Reid has also had to deal with unresolved childhood issues. Even though his parents grew up on the Caribbean island of Montserrat, their son was a rock ‘n’ roll kid from Brooklyn. He never visited the island as a child, and though he played some reggae and calypso in his high school cover bands, he gravitated to jazz and then became a rock star. It’s no coincidence that his solo album titles-Mistaken Identity, Known Unknown and this year’s Other True Self-all reflect the question of self-definition.

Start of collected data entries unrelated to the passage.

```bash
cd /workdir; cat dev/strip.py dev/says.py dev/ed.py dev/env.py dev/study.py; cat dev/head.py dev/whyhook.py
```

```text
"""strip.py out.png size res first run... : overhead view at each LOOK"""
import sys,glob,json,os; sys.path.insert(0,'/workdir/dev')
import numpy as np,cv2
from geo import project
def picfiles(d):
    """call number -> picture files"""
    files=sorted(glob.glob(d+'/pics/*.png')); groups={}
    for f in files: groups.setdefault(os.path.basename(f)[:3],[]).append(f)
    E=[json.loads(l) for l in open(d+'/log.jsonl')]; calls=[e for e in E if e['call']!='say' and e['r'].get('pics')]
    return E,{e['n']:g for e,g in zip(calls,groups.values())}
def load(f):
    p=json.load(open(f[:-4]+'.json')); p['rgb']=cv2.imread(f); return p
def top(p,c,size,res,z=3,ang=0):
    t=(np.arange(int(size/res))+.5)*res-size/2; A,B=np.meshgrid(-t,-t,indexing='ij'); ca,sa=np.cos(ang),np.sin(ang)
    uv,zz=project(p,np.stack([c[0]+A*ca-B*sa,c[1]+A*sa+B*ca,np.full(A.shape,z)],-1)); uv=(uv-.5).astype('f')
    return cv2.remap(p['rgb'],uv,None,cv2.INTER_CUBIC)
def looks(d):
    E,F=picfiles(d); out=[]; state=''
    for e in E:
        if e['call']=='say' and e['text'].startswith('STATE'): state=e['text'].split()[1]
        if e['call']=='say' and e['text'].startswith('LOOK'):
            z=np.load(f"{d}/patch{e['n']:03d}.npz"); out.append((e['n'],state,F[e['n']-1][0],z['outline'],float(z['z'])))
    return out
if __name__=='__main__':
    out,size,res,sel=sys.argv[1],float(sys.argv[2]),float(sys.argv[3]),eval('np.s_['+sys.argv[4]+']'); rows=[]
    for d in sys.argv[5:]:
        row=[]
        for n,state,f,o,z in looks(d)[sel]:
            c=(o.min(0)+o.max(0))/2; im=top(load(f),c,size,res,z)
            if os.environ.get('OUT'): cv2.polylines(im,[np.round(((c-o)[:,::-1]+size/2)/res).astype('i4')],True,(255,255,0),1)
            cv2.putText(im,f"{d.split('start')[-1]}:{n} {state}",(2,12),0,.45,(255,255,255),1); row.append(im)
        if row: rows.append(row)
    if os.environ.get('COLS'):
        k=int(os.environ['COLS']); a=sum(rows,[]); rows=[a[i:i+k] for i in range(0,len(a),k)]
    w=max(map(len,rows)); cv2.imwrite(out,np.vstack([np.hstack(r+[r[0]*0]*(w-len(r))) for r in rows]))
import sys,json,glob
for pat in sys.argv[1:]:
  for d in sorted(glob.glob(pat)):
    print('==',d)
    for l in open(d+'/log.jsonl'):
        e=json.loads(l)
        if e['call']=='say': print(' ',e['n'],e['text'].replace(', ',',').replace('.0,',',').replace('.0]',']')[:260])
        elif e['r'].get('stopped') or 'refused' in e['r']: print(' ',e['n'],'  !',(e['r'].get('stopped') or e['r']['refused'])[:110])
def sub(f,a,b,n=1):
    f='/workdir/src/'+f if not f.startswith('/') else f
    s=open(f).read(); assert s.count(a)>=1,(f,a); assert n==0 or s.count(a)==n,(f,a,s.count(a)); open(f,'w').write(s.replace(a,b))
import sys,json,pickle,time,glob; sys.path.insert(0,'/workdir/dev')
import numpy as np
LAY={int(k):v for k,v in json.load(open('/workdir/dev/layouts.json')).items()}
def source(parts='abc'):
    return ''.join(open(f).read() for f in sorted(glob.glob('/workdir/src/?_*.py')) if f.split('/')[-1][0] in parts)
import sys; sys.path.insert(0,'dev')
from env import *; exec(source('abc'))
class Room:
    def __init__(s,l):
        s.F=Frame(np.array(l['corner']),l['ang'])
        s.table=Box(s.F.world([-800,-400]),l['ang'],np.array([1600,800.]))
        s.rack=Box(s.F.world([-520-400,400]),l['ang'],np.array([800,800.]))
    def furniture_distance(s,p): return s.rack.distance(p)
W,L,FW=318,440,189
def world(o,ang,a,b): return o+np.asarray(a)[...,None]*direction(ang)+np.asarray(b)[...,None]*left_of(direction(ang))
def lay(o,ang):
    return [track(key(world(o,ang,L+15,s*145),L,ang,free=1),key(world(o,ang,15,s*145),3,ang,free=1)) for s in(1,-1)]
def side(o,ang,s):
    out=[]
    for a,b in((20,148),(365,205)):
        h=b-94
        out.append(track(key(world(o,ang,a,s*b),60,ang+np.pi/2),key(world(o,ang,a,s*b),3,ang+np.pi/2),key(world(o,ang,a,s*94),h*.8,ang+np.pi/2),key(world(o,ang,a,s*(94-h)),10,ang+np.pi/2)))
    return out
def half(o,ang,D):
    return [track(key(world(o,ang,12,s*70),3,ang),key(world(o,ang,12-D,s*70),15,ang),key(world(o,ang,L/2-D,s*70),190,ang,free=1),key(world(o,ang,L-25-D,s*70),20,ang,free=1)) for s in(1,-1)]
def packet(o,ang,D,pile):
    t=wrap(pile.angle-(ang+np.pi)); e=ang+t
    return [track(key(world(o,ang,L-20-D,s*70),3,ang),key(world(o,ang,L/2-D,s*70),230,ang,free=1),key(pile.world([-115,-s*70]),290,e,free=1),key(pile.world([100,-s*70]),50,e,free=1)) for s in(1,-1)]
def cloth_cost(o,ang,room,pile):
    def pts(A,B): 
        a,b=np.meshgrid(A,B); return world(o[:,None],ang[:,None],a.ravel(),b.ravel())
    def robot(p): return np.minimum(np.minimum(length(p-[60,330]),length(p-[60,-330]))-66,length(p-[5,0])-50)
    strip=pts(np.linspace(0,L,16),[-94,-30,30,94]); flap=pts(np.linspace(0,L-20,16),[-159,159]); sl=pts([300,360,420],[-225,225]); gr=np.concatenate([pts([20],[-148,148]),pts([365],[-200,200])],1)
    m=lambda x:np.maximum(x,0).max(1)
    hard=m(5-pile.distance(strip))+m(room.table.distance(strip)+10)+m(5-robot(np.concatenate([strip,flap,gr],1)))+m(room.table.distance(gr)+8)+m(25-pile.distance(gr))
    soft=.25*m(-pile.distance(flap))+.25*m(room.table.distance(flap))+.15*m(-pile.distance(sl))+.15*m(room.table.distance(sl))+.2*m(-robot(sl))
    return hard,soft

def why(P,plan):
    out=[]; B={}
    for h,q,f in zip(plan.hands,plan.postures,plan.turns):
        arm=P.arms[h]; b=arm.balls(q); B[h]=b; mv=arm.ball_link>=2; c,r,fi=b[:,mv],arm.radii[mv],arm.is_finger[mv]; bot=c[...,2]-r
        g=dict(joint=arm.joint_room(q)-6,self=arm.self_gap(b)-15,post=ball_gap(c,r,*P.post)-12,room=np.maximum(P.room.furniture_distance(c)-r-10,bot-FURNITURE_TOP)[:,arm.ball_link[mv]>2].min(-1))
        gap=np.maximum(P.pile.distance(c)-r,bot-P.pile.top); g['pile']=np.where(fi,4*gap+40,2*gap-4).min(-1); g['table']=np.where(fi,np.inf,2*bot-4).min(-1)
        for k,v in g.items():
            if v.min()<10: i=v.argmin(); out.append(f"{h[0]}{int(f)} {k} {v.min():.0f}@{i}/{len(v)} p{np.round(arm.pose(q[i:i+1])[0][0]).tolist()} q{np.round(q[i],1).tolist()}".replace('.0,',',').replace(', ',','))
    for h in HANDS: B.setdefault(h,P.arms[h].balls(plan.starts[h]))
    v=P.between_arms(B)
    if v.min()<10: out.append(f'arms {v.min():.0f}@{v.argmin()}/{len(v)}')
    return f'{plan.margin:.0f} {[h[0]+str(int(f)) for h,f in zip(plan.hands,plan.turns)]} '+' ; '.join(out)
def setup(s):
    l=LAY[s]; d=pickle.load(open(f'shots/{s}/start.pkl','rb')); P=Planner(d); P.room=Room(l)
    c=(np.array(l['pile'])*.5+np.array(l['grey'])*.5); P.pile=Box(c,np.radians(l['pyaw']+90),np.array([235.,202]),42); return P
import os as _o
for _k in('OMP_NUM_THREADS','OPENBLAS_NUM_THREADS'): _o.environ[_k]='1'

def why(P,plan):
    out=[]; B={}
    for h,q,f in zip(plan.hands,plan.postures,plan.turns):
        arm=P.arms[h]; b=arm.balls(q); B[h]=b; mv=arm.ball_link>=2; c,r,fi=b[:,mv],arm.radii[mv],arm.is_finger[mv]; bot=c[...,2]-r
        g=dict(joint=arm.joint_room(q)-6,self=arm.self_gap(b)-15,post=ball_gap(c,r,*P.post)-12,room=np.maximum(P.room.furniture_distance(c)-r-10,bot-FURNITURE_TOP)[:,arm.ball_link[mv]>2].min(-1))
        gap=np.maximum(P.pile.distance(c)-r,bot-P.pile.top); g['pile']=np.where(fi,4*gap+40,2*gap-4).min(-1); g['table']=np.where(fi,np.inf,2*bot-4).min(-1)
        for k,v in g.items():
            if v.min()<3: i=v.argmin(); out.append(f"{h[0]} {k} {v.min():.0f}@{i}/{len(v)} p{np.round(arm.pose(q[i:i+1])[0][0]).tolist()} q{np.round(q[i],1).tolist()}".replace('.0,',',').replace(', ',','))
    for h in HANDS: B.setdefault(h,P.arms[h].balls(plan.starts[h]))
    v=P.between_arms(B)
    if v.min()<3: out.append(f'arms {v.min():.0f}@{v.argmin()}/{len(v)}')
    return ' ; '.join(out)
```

“My solo albums are an interrogation of identity,” he says. “The thing with these different titles is thinking about my different selves-the rock guy, the jazz guy, the black guy, the island guy-and how those dynamics, often unspoken, play themselves out. We’re more comfortable talking about music if we don’t dip into the unspeakable. These records are an inquiry into the identities I’ve taken on and the identities that have been thrust upon me.

“There’s something for me to do with Caribbean music, but I haven’t quite figured out what that is yet.”

Reid’s new album takes baby steps in that direction with “Flatbush and Church Revisited,” about the Caribbean neighborhood in Brooklyn where he grew up, and “Prof. Bebey,” a tribute to the Cameroonian anthropologist and guitarist. But the album also includes “Wildlife” by fusion legend Tony Williams, two songs by British rock bands and several songs that sound like sci-fi movie soundtracks.

His first record with Ulmer was so successful that Reid arranged for a follow-up session, this time in New York. The idea was to make a record as northern and urban as the first one had been southern and rural. The songs included Jimmy Reed’s “Going to New York” and “Bright Lights, Big City,” Johnny Copeland’s “Ghetto Child,” Muddy Waters’ “The Blues Had a Baby and Called It Rock N Roll” and Ulmer’s own “Are You Glad to Be in America?” It was released in 2003 as No Escape From the Blues: The Electric Lady Sessions. Two years later Reid produced Birthright, an album that showcased Ulmer unaccompanied for the first time.

“Take My Music Back to the Church,” the opening track on Birthright, begins with a 30-second guitar intro, stabbing runs at a progression from different angles, phrases that could be described as harmolodic as easily as old-school blues.

“My greatest ambition is to be a blues preacher,” he says. “When I sing ‘Let’s Talk About Jesus,’ I mean, ‘Let’s talk about what he done done, not what they said he done.’ I’ve written these songs about New Orleans, and it’s necessary that these songs be heard. It’s important that no one forget what happened in New Orleans so no one thinks they can get away with this shit again. Picasso painted a picture not because he wanted to make a picture but because he wanted to make a big statement. Music should be like that.”